Viewing from the legal language perspective, an act or omission that affronts the “dignity of Parliament” is not necessarily the same as one that brings “the name of Parliament into disrepute”. But more importantly, the “dignity of Parliament” is affronted when Parliament’s authority as an institution is intentionally flouted or disregarded or when a Member or officer of Parliament does an act that tarnishes the image or diminishes the standing of Parliament in the public eye.  It must be established that private when citizens excoriates Members of Parliament or denigrate them in the media, that does not mean the dignity of Parliament as an institution has been affronted.

Indeed, the duty of upholding the dignity of Parliament is a duty that falls squarely on the Speaker and MPs themselves; the dignity of Parliament rises and falls according to how the Members and officers of Parliament conduct themselves within the House and without.  It is what MPs themselves do, not what citizens say about MPs, that determines whether Parliament is perceived as a dignified body or not.

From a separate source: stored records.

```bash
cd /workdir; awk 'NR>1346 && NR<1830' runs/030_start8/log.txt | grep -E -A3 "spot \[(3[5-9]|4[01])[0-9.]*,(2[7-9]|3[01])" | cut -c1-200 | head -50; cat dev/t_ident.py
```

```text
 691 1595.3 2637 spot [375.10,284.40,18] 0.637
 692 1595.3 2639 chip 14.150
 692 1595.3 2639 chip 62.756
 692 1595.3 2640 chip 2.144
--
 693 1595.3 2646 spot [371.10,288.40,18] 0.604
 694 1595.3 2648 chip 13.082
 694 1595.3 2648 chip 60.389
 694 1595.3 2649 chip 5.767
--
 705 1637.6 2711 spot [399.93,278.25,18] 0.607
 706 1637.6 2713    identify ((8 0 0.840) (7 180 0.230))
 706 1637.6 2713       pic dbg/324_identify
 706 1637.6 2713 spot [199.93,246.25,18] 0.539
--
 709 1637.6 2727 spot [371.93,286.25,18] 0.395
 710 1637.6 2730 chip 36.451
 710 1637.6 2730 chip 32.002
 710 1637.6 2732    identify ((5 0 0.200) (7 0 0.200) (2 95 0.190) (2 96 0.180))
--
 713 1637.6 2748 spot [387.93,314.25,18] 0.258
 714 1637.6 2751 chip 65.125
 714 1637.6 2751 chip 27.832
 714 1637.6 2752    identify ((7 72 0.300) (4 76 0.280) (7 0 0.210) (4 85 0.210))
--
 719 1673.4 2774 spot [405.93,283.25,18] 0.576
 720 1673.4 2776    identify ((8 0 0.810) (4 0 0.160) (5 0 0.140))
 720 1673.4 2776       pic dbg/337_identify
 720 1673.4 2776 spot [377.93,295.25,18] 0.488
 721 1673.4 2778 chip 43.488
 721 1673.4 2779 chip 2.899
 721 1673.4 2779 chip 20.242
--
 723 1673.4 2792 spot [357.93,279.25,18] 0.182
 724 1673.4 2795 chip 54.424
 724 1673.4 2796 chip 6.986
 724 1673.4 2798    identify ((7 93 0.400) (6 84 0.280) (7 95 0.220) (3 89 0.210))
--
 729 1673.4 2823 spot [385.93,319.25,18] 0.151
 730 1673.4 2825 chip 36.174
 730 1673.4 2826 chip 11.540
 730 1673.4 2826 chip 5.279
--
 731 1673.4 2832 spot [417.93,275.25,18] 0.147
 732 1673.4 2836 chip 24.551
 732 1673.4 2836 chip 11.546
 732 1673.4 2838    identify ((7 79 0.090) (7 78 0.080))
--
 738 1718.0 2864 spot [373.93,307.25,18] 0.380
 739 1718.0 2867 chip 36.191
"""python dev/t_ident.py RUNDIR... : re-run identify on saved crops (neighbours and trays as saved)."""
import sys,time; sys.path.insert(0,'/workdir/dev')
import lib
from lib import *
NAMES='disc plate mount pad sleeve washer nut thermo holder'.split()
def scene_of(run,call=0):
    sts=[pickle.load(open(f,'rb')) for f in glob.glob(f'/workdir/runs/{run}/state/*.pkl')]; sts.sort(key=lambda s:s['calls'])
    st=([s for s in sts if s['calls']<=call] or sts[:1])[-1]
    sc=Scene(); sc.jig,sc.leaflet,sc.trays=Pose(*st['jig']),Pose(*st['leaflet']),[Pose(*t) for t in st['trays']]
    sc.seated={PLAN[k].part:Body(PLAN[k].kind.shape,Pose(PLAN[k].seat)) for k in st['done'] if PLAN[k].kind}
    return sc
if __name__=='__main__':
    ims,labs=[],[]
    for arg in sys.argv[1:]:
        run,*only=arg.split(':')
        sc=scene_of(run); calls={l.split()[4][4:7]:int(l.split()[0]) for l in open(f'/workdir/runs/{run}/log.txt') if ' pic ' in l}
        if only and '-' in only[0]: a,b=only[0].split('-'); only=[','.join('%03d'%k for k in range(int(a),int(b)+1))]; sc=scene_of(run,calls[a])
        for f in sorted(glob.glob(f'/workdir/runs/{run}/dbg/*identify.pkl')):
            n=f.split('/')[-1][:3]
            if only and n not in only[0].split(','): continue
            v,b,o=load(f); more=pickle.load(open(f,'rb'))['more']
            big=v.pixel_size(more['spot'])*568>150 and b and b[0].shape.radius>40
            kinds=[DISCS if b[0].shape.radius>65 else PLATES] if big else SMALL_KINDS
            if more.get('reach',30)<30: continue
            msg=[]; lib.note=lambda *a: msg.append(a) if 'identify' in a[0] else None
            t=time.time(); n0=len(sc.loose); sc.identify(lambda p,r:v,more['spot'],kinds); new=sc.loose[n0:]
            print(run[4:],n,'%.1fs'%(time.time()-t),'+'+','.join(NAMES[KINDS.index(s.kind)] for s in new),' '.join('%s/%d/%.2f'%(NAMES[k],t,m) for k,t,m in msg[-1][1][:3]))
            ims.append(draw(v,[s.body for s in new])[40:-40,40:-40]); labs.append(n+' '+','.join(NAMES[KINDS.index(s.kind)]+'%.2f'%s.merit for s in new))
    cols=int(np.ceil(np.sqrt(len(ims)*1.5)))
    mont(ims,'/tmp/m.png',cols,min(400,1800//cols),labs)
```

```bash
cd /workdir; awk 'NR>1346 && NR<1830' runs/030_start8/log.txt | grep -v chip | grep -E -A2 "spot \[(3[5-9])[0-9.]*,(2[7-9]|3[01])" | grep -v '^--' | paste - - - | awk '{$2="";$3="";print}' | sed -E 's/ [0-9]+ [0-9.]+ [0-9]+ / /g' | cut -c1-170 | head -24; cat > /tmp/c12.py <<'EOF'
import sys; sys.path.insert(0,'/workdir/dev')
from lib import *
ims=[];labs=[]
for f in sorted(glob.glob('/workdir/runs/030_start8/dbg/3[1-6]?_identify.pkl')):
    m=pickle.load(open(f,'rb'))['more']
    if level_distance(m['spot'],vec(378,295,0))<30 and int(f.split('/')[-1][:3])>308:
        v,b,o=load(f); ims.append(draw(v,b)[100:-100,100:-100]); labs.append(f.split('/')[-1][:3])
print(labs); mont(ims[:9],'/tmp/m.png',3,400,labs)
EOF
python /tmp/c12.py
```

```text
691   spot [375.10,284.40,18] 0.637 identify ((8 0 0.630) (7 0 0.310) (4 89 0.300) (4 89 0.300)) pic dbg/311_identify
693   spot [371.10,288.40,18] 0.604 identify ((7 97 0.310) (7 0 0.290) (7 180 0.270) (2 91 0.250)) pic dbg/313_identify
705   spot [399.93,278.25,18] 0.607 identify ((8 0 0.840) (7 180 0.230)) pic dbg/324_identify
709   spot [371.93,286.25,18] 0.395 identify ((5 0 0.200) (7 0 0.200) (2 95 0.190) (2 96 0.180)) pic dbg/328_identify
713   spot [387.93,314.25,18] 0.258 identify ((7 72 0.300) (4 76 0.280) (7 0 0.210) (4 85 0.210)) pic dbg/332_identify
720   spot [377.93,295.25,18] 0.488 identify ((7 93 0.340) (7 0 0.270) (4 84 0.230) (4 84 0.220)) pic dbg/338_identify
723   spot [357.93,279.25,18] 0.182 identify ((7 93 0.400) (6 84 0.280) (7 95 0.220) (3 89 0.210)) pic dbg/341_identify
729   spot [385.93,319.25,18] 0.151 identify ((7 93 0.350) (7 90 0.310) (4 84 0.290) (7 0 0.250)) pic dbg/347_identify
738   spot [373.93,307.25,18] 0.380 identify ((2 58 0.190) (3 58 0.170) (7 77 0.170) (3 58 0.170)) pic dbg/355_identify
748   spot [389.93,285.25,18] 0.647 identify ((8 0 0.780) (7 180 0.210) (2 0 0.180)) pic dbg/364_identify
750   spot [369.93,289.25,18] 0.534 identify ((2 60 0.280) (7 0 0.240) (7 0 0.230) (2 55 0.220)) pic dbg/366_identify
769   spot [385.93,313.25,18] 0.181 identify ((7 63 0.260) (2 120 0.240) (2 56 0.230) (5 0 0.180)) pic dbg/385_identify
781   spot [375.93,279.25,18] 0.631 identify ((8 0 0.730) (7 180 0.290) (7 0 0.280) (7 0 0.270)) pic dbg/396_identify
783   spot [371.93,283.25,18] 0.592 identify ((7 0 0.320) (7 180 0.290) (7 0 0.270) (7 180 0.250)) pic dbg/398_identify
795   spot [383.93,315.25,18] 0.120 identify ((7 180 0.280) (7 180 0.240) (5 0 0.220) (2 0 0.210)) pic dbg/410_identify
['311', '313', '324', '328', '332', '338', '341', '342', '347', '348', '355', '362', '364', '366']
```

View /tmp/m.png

Other members of Parliament from different ideological perspectives have also made reference to the application of Erskine May Parliamentary Practice as an authoritative source of the Ghana Parliament’s elastic conception of its contempt power.  Indeed within the common law world, Erskine May, which is edited and updated by successive clerks of the British Parliament, is widely consulted as the leading authority on the law of parliamentary practice.

It must therefore be admitted that Erskine May substantially informed Ghana’s own Standing Orders.  However, while both Erskine May and English parliamentary precedents may serve as a useful guide for common law parliaments generally, they do not control the scope of the Ghana Parliamentary powers in relation to the Standing Orders.  And it is not because they are foreign sources.  Rather, it is because the Parliament of Westminster and the Ghana Parliament are founded, constitutionally, on radically different conceptions of power and sovereignty. This is a different debate that will be dealt with in my next episode to kill the mischief and firmly establish citizenry powers of exercising their constitutional powers without any fear or panic.

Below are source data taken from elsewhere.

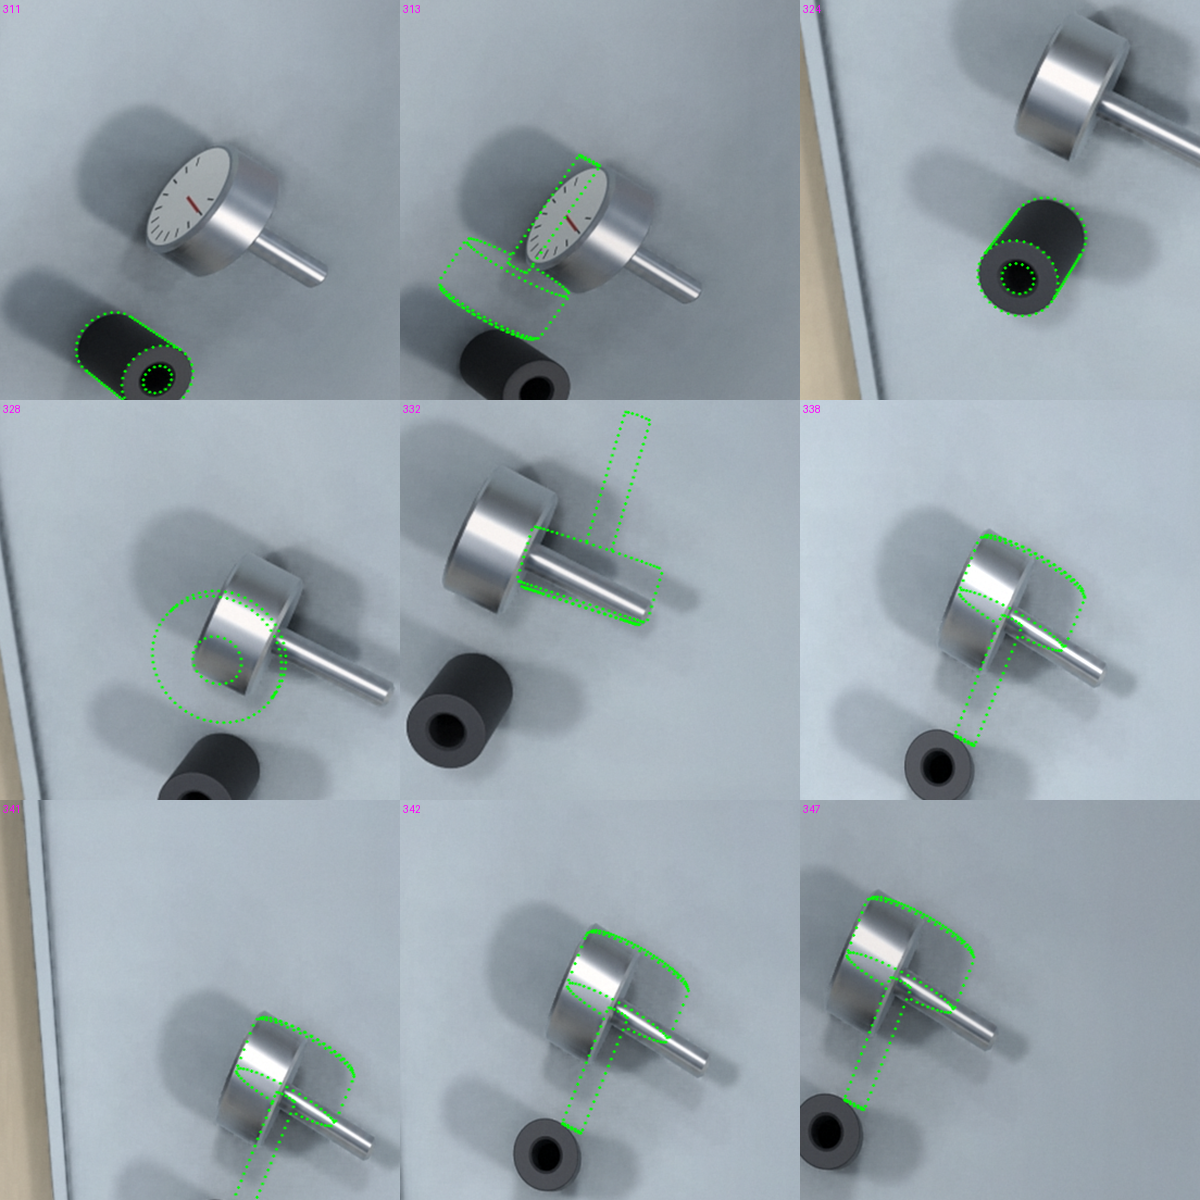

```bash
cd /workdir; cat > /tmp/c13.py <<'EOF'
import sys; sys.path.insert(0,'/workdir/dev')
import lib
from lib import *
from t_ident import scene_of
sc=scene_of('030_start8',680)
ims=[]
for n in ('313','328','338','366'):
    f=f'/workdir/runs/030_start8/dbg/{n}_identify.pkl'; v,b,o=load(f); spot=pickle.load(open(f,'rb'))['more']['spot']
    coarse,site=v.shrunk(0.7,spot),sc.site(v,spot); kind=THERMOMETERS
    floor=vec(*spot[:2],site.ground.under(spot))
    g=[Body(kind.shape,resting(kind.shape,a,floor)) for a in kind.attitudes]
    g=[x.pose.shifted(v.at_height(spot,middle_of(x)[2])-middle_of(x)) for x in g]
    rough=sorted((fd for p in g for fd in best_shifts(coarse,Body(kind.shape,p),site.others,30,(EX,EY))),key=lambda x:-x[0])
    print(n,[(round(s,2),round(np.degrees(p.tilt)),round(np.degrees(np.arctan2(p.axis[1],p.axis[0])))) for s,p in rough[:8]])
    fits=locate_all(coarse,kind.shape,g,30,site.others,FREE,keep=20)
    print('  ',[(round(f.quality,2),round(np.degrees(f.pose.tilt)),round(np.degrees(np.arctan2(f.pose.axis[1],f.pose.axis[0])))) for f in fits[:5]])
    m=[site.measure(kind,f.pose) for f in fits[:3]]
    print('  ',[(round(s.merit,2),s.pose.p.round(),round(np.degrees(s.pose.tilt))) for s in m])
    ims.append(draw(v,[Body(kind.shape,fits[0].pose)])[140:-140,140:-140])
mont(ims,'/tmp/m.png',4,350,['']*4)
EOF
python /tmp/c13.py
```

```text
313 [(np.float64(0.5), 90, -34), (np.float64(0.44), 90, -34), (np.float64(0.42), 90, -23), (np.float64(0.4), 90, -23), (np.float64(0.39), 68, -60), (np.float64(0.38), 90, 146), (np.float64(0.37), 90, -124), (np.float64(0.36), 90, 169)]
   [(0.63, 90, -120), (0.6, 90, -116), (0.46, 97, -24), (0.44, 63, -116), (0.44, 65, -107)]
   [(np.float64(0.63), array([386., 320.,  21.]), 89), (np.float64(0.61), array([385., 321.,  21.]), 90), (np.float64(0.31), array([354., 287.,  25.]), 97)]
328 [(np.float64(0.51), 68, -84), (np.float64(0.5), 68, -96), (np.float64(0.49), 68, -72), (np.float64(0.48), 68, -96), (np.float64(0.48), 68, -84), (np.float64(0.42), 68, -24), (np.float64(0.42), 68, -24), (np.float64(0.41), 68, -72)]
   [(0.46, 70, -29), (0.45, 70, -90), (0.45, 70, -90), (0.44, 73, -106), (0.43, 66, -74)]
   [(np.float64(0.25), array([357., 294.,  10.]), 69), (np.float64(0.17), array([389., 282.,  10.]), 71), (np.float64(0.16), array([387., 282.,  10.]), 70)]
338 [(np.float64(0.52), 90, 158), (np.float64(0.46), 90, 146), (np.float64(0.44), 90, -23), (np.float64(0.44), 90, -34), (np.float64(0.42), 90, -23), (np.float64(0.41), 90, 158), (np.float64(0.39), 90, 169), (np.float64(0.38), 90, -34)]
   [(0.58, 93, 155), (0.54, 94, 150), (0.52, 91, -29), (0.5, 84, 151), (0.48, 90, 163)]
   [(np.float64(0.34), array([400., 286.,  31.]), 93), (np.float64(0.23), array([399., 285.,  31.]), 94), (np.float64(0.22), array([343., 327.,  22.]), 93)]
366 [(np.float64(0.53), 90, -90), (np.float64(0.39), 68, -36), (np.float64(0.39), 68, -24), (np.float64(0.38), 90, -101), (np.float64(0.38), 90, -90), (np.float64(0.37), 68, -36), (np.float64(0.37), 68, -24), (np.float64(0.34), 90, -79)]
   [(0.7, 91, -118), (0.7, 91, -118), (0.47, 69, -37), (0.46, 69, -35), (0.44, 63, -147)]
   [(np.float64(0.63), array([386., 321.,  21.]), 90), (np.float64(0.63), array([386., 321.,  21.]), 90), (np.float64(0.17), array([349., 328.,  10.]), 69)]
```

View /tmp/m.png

During the 6th Parliament, the contempt of Parliament actions raised against citizen are objectionable on multiple grounds. First, the actions, insofar as they seek to punish the two non-members for harsh or insulting words spoken in the public media about Parliament or MPs, do not pass muster under the provisions of Chapter 5 of the Constitution guaranteeing all persons the right to freedom of expression.

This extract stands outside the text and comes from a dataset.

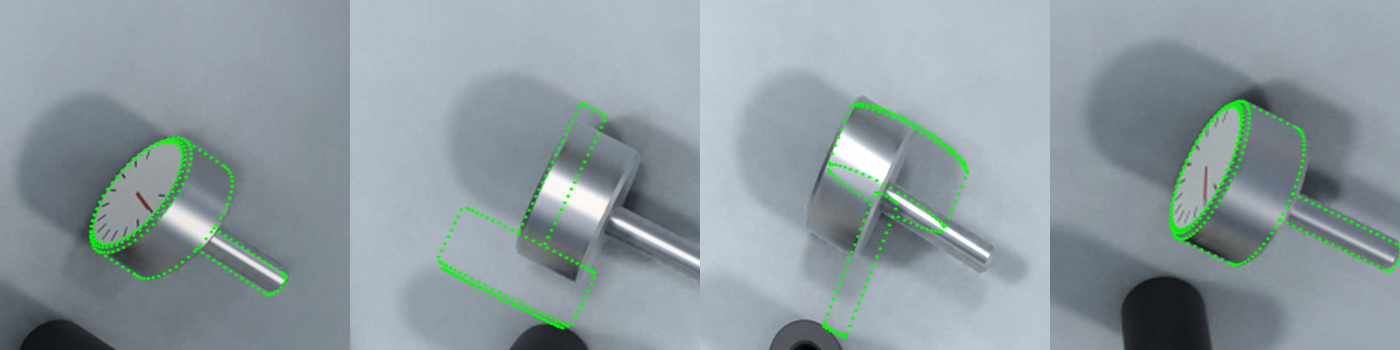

Parliamentarians, unlike judges, have ample opportunity and equal rights as citizens and as politicians to defend themselves in the public square, on the floor of the House, and even through private lawsuits, if they believe their private reputations to have been wrongfully harmed by statements made in the media. Contempt of Parliament is, therefore, an excessive and disproportionate response to the kind of acts involved in the Professor Dodoo and Blakk Rasta cases.

As far as the “dignity of Parliament” is concerned, it is not one of the constitutionally permissible grounds upon which freedom of expression may be lawfully restricted. Moreover, it is the conduct of Members and officers of Parliament themselves, not the utterances of private citizens in the public media, that may affront the dignity of Parliament.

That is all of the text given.